Tema dasar yang diangkat Assassination adalah upaya gerakan kemerdekaan Korea melawan pihak penjajah Jepang dan antek-anteknya. Ketika pergerakan mereka dilemahkan—yang membuat banyak dari mereka tersebar di wilayah luar Korea, maka tindakan ekstrem dilakukan. Dalam film ini, rencana pembunuhan terhadap pemimpin koloni Jepang serta pengkhianat Korea—sebagai sebuah statement bahwa gerakan kemerdekaan masih ada—akhirnya menjadi pilihan.

Berangkat dari konsep tersebut, film ini kemudian bergulir layaknya film spionase dengan kerja tim. Gerakan kemerdekaan Korea mengirim salah satu aktivis terbaiknya, Yeom Sok-jin (Lee Jung-ae) untuk merekrut orang-orang terbaik dari berbagai wilayah untuk menjalankan misi tersebut. Terpillihlah tiga orang, yaitu Ahn Ok-yun (Gianna Jun), Chu Sang-ok (Cho Jin-woong), dan Hwang Deok-sam (Choi Deok-moon) dengan keahlian masing-masing. Tugas Yeom hanya sampai di sana, karena ketiga rekrutan itu kemudian harus menemui Kim Won-bong (Cho Seung-woo) di Shanghai untuk detail misinya.

Ketiga orang ini harus menyusup ke Seoul, membunuh gubernur jenderal Jepang dan pengusaha Korea pro-Jepang, Kang In-gook (Lee Geung-young), dalam upacara pernikahan putra-putri mereka. Ini jelas sebuah misi maut, karena mereka harus masuk di pusat kekuasaan Jepang di Korea. Tapi, itu bukan permasalahan satu-satunya. Di masa kolonial ketika berbagai bangsa membaur, preman, pembunuh bayaran, dan mata-mata juga banyak berkeliaran. Misi pembunuhan ini kemudian mendapat intervensi dari tim pembunuh profesional, Hawaii Pistol (Ha Jung-woo) dan Old Man (Oh Dal-su), dan juga adanya mata-mata untuk Jepang di antara mereka.

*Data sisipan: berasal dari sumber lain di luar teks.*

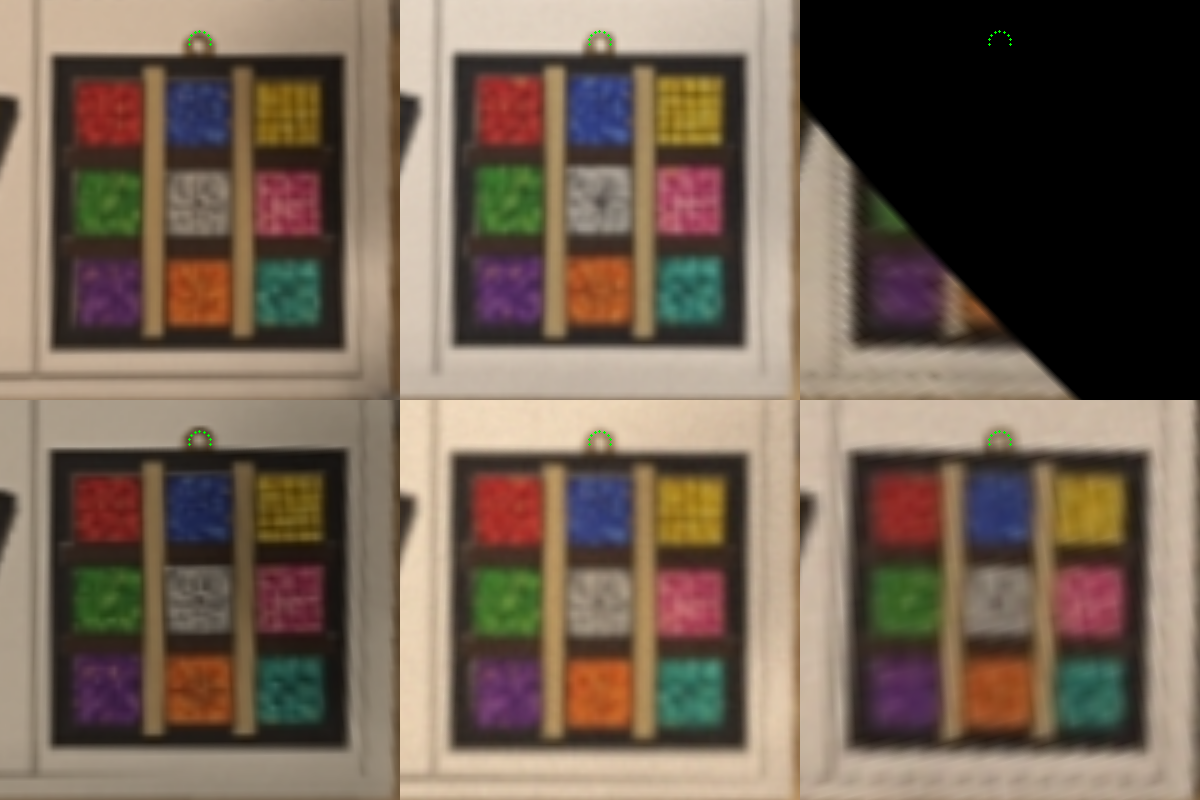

Secara garis besar, Assassination adalah sebuah contoh yang berhasil dalam menggabungkan kisah fiksi menghibur dengan latar sejarah yang—mungkin—menimbulkan nasionalisme dari target penontonnya. Dari segi entertainment-nya, cukup jelas terlihat bahwa film ini sangat bersifat modern, dengan menyajikan gabungan laga, thriller, dan humor. Ini tidak jauh berbeda dengan film karya Choi Dong-hoon sebelumnya, The Thieves yang bertema tim perampokan. Hanya saja, kini semua itu ditaruh dalam setting waktu yang lampau.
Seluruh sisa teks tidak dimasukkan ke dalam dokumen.